Prevalence and percentages of preliminary sleep diagnoses

This study’s most prevalent sleep diagnosis was chronic insomnia, followed by circadian rhythm sleep disorders. The prevalence of insomnia in the general population is 15-20% [45] and prevalence of circadian rhythm sleep disorders ranges from 3.1% in adults aged 40–64 to 16% in adolescents [46]. Our prevalence of 42.6% insomnia and 20.1% CRSD is only partially comparable based on our group’s pre-selection criteria (RTx recipients having poor SQ and/or DS). Various publications suggest RTx recipients’ sleep disorders are related to medications (e.g., β-blockers [47], nonsteroidal anti-inflammatory drugs [48], corticosteroids [49] and mycophenolic acid [50]) and other clinical conditions [51, 52]. Molnar et al. [53] list numerous potential causes of sleep disorders in this group, including pre-existing sleep disorders, transplant surgery, hospitalization, anxiety and uncertainty, fear of organ rejection, immunosuppressive medication, deteriorating kidney function and co-morbid medical conditions, psychosocial problems, psychiatric and neurological disturbances, lifestyle, diet, environmental factors and aging. With so many possible contributing factors, the most appropriate course of action might be a referral to a sleep expert, who could counsel the patient on the full range of behavioral and medical interventions available, and help them to choose those best suited to their needs [54]. Sleep interventions for RTx recipients are the same as for the general population, apart from the risk of interaction with immunosuppressive therapy and the need to consider the long-term side effects of their therapy (e.g., osteoporosis, new onset of diabetes, pain).

Limitation of this study

Since only 249 RTx recipients filled in the questionnaire, of which only 164 (65.9%) gave interviews, the generalizability of this study’s findings are limited. In addition, the high prevalence of RTx recipients in the “poor SQ (PSQI > 5) & and excessive DS (ESS ≥ 6)” group showing an increasing proportion along the study steps, limits the significance and comparability of the presumed sleep diagnoses.

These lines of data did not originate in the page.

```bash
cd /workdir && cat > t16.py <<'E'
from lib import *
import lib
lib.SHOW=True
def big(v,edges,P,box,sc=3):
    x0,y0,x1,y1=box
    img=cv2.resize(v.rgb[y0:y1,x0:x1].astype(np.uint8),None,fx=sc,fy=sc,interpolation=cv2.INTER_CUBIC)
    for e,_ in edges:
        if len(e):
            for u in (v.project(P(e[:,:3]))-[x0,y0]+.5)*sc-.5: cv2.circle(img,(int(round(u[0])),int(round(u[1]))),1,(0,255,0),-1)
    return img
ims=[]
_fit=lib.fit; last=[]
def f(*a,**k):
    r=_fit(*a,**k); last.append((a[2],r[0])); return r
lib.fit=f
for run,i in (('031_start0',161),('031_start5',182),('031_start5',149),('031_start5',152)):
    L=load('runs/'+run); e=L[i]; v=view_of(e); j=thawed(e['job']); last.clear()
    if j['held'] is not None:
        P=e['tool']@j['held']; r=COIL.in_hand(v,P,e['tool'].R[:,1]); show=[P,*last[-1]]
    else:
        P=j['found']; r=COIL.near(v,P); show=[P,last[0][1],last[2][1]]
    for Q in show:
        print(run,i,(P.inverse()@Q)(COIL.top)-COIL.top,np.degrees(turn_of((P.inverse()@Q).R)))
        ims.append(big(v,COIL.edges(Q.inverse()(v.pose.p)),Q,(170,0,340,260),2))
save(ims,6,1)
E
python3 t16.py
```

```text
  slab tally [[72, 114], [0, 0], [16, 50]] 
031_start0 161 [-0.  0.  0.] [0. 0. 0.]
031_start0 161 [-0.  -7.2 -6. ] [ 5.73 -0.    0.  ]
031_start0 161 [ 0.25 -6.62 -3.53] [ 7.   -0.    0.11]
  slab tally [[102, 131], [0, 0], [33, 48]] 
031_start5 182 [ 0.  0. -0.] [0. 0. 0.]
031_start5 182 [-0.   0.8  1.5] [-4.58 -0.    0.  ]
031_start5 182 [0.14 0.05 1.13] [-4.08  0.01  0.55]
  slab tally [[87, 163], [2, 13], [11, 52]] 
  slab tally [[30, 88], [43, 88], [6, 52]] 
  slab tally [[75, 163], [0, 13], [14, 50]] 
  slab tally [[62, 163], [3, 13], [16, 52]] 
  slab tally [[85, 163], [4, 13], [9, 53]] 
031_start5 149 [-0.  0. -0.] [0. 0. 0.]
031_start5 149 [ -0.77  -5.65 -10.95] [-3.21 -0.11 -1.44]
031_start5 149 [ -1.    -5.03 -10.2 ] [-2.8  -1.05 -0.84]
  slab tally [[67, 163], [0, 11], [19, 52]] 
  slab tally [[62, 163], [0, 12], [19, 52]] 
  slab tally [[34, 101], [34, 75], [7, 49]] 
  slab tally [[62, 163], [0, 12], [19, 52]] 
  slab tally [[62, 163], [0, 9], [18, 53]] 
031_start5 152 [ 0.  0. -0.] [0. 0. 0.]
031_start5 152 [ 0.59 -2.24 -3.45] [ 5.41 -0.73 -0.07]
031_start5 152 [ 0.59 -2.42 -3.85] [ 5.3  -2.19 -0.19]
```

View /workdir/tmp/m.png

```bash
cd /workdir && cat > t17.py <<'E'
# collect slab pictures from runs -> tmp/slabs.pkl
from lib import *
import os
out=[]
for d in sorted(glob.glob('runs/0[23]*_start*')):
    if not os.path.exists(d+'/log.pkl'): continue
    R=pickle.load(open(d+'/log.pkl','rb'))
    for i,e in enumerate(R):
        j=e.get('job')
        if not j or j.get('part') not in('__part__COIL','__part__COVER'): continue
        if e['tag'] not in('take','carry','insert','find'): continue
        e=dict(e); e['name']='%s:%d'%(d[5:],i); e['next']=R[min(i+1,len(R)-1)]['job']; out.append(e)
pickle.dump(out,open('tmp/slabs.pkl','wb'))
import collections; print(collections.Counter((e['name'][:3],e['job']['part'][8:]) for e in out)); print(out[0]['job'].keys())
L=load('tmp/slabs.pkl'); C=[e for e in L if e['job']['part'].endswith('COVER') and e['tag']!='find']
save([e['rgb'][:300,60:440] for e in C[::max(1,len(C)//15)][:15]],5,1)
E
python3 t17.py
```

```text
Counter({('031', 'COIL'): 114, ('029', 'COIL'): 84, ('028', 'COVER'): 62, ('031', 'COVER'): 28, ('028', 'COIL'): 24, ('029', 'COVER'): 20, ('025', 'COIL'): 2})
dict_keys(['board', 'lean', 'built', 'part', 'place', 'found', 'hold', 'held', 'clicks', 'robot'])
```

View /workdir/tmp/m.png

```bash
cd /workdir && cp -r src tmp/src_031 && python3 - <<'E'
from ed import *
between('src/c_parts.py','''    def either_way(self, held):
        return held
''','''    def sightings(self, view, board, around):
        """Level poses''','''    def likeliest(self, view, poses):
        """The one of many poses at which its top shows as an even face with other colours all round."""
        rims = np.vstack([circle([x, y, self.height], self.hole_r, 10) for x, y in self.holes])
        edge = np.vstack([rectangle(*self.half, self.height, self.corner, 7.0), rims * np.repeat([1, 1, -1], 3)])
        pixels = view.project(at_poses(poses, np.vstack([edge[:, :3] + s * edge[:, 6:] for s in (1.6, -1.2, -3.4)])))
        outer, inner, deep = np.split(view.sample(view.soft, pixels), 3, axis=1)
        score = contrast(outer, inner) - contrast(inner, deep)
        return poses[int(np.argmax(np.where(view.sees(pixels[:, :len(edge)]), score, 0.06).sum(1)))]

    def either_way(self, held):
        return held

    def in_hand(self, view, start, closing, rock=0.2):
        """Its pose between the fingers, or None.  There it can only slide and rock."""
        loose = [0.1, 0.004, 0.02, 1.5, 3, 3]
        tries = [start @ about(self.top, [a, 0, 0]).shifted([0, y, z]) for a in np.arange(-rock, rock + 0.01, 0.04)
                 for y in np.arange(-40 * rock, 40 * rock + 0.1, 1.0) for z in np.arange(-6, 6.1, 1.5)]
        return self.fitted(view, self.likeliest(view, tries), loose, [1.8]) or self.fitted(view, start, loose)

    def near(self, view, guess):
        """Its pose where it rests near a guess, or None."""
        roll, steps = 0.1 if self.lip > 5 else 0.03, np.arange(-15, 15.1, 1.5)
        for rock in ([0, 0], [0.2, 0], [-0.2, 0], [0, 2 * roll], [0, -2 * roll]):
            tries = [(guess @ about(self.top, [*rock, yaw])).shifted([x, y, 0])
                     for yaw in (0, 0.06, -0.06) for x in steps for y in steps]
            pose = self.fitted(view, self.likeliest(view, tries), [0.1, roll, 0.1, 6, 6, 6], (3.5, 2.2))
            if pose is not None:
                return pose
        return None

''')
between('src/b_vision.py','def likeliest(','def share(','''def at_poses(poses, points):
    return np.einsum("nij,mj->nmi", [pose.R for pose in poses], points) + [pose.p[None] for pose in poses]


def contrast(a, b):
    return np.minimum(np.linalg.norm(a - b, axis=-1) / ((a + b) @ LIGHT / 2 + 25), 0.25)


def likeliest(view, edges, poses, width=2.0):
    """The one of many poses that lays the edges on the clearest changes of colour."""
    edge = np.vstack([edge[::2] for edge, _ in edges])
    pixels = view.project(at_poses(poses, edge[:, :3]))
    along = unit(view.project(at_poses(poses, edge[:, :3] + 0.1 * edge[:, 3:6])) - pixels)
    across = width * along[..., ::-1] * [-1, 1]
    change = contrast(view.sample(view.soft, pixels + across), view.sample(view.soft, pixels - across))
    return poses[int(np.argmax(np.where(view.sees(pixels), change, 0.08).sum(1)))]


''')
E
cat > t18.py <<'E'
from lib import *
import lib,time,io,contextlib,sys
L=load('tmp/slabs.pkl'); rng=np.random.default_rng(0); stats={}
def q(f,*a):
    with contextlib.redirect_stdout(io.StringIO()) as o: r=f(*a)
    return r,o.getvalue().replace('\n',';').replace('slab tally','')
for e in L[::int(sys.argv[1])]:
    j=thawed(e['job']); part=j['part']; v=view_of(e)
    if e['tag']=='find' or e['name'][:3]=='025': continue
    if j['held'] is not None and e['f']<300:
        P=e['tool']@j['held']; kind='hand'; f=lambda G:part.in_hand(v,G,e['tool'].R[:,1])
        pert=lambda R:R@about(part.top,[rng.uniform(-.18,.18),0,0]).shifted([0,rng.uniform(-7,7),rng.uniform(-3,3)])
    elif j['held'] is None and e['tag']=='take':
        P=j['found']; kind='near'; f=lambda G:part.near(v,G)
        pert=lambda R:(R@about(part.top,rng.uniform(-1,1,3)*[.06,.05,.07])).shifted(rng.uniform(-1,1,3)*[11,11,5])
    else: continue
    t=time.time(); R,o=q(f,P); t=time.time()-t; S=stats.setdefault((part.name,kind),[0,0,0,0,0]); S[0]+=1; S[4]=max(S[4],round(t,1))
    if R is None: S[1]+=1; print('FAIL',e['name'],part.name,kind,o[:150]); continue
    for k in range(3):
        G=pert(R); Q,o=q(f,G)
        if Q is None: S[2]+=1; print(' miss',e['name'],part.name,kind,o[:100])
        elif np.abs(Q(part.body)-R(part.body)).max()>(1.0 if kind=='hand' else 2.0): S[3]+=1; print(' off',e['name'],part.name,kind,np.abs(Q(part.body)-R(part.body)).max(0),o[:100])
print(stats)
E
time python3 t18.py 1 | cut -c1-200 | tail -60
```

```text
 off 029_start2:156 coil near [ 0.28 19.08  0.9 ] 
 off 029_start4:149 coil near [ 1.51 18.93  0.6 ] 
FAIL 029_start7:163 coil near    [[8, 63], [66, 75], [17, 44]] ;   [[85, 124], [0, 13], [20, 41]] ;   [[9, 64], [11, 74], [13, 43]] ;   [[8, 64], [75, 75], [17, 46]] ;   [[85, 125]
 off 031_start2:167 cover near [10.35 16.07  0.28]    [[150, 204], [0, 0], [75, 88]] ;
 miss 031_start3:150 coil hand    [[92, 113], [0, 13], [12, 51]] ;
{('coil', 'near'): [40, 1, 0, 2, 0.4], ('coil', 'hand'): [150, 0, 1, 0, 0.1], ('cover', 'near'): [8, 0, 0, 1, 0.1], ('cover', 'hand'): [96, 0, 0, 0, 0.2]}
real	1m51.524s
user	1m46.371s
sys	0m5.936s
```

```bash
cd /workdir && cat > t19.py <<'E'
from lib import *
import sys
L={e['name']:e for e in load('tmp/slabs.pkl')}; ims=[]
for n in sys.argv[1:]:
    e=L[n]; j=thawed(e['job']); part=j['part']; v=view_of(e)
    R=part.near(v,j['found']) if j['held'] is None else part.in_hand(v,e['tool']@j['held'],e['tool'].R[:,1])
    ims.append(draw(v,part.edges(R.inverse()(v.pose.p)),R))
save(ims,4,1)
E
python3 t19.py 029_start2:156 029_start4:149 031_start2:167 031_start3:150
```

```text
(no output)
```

Suggested further research

Further research will be necessary to develop safe interventions for RTx recipients with sleep-wake disturbances, taking into account their impaired renal function (limited organ survival), high risk of skin cancer (a side-effect of immunosuppressive treatment) and need to adhere to their medication regimens (high risk of acute graft rejection). These interventions should include education [55] regarding sleep disorders and their negative health impacts. Apart from established cognitive and behavioral interventions for insomnia, new chronotherapeutics treatments, particularly bright light therapy and melatonin supplementation [56] should be investigated. For RTx recipients, who already have a high number of medications to ingest daily, light therapy might be a realistic intervention to stabilize sleep-wake rhythms compared to melatonin supplementation (one more drug to ingest).